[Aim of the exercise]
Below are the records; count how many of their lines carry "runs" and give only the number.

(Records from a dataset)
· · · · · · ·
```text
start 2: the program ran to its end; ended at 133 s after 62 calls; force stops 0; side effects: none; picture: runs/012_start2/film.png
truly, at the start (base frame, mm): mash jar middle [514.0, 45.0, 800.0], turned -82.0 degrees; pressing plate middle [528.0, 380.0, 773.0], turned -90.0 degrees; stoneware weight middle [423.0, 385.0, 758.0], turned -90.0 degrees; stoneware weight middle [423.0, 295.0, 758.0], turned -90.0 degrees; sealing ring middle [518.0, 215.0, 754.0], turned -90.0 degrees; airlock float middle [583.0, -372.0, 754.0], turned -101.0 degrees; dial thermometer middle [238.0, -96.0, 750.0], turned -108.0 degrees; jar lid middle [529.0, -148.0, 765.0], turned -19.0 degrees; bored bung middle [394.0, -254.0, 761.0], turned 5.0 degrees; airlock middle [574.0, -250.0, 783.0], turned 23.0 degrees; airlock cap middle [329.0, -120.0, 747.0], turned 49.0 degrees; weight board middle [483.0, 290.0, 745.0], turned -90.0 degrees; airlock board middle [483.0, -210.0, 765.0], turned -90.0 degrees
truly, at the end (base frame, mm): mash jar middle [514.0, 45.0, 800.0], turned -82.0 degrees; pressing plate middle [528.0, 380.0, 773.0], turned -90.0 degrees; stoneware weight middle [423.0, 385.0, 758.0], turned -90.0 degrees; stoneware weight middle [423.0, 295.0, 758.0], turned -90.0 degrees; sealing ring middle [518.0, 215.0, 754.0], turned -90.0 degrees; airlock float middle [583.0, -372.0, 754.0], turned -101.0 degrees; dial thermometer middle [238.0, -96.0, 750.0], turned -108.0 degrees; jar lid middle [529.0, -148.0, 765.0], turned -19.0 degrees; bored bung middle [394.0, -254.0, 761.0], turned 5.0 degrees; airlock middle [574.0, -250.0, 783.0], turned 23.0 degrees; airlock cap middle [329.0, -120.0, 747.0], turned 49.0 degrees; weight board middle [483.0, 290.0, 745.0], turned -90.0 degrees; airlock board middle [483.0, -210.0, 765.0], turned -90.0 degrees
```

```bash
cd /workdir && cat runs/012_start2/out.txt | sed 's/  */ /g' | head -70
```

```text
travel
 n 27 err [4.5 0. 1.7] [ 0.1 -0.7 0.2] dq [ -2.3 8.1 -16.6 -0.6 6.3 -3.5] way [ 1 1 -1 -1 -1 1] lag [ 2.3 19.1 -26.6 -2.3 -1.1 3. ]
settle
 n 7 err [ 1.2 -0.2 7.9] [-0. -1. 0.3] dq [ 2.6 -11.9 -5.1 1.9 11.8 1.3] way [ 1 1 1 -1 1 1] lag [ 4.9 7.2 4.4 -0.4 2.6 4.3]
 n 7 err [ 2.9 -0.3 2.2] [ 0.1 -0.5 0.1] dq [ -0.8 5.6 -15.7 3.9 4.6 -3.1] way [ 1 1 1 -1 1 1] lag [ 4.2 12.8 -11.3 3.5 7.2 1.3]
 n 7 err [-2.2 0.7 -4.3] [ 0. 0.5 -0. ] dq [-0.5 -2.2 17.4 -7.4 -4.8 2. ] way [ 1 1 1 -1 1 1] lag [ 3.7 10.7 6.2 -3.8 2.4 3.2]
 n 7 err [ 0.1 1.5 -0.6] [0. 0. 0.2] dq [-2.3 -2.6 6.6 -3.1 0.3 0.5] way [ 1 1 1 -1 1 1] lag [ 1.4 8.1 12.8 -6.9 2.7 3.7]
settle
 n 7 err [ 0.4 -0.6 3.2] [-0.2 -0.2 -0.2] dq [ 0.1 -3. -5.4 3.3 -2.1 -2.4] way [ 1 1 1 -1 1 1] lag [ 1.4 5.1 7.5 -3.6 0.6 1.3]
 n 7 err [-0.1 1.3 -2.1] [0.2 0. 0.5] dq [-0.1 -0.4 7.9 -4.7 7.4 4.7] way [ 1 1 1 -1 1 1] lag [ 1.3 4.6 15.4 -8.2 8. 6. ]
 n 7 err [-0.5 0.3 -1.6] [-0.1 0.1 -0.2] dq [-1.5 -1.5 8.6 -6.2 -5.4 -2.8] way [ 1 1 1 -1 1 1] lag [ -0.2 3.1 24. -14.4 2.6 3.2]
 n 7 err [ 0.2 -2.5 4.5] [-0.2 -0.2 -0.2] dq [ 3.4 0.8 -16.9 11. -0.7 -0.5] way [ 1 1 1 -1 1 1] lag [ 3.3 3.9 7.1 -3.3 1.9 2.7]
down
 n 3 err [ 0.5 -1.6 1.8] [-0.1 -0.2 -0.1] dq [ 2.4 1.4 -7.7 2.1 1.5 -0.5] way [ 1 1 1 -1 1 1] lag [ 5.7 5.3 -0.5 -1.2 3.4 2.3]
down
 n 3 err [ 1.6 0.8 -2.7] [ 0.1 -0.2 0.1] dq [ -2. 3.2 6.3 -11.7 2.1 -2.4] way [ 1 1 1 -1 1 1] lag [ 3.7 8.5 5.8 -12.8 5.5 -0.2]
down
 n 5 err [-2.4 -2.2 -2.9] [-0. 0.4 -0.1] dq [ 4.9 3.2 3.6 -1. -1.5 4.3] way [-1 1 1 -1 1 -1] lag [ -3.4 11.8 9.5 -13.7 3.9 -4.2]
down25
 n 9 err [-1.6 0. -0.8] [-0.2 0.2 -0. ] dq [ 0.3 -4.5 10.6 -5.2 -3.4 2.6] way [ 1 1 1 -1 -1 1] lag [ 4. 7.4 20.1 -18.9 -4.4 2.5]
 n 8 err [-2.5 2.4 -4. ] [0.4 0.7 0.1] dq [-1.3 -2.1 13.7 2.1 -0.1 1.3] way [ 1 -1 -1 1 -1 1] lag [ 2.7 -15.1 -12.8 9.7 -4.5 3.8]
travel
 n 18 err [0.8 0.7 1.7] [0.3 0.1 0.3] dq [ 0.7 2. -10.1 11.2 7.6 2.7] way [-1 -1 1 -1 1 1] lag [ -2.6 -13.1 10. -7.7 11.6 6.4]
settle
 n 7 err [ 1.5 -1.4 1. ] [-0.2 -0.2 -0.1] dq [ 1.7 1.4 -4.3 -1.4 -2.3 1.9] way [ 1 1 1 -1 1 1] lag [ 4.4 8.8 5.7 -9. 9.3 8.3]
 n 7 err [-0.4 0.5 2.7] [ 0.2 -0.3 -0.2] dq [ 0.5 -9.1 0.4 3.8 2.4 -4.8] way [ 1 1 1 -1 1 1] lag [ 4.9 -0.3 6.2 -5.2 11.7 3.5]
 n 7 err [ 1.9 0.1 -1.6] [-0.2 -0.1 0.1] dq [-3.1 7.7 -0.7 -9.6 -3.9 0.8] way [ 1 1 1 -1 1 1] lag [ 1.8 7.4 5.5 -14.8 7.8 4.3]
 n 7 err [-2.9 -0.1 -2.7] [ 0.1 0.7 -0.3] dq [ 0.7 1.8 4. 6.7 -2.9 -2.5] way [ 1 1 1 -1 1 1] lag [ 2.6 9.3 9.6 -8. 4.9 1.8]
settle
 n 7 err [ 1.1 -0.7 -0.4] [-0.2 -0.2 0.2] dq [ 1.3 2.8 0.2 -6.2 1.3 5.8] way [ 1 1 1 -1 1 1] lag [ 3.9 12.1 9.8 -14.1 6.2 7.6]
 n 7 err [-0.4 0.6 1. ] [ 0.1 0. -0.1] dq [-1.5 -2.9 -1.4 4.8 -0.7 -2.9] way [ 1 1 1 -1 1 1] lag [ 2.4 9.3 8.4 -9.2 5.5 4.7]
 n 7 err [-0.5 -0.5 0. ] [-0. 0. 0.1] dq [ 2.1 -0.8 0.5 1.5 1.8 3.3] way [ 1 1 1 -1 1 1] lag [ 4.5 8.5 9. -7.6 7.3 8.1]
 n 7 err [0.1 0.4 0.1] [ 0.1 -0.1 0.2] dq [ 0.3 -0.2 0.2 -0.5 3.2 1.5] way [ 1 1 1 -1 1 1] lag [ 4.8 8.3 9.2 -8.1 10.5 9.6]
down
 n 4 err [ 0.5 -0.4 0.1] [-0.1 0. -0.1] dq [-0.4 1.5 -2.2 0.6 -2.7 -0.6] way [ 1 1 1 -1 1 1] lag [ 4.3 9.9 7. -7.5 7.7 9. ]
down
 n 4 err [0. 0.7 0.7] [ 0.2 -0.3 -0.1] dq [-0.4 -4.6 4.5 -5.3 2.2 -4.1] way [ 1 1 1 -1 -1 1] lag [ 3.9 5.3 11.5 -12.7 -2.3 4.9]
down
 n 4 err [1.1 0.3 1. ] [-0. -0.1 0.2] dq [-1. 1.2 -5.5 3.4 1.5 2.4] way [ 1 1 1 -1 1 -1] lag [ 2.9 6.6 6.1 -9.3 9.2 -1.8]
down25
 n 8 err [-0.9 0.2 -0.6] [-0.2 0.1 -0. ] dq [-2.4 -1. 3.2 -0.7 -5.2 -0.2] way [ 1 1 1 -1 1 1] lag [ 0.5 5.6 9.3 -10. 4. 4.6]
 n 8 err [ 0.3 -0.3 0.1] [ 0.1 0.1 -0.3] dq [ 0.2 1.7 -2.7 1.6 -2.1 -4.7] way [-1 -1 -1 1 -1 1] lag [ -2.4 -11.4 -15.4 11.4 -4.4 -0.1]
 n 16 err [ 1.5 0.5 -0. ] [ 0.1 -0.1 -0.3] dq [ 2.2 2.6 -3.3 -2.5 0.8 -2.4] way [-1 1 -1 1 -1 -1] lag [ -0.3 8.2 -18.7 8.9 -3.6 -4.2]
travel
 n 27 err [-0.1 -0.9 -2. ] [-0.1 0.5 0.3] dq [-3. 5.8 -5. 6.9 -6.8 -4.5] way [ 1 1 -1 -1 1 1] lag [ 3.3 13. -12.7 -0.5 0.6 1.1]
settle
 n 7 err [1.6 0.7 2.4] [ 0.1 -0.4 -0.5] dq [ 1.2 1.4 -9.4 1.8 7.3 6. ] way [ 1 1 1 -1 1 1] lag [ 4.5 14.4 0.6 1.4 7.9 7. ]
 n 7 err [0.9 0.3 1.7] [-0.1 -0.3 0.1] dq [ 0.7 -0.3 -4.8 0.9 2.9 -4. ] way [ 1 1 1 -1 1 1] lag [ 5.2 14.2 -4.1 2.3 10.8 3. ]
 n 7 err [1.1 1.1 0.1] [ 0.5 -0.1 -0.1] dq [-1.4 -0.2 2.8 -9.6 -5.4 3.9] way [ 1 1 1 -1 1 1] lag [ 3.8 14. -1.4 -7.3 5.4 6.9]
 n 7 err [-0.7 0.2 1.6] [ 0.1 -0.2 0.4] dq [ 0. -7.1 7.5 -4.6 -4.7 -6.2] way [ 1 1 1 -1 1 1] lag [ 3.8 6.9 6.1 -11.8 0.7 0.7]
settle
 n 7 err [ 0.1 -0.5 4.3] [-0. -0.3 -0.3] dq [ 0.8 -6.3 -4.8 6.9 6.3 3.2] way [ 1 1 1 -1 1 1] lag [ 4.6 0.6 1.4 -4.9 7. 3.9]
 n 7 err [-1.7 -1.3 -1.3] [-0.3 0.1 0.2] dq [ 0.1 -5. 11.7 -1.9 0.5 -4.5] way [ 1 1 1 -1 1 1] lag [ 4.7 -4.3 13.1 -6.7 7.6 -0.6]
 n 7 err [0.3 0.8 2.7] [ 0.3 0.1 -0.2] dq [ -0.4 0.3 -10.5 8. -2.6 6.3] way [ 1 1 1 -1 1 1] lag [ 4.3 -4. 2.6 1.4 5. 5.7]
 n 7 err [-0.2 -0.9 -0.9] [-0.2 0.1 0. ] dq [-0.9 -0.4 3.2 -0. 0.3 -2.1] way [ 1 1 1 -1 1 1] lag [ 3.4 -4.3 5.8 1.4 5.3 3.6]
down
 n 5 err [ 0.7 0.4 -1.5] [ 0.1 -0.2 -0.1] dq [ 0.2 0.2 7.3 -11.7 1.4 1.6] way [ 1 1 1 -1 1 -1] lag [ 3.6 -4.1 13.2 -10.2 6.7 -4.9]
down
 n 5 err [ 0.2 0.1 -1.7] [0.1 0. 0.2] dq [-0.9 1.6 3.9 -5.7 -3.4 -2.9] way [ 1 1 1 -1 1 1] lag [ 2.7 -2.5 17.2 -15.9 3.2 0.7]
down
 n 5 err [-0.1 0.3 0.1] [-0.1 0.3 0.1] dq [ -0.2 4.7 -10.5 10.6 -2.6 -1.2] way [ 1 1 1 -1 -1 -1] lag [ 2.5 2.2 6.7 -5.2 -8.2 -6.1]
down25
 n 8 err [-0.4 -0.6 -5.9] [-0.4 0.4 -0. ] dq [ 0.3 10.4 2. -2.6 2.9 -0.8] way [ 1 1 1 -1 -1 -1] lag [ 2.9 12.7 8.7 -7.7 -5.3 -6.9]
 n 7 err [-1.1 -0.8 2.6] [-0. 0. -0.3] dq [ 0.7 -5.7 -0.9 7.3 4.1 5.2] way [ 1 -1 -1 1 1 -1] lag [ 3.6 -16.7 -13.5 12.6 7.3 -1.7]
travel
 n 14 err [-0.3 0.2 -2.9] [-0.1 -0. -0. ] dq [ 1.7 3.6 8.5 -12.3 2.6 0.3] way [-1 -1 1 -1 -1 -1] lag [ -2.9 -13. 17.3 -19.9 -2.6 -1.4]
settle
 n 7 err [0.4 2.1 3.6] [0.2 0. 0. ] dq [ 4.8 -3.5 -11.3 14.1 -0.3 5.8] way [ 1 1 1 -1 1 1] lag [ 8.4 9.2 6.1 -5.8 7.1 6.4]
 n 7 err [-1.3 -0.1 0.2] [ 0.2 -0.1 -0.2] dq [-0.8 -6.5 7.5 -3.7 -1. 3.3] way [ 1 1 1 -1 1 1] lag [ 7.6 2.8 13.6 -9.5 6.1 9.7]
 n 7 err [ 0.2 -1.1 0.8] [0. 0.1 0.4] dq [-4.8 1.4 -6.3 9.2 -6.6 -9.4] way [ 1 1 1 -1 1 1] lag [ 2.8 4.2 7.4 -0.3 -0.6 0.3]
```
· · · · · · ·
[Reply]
2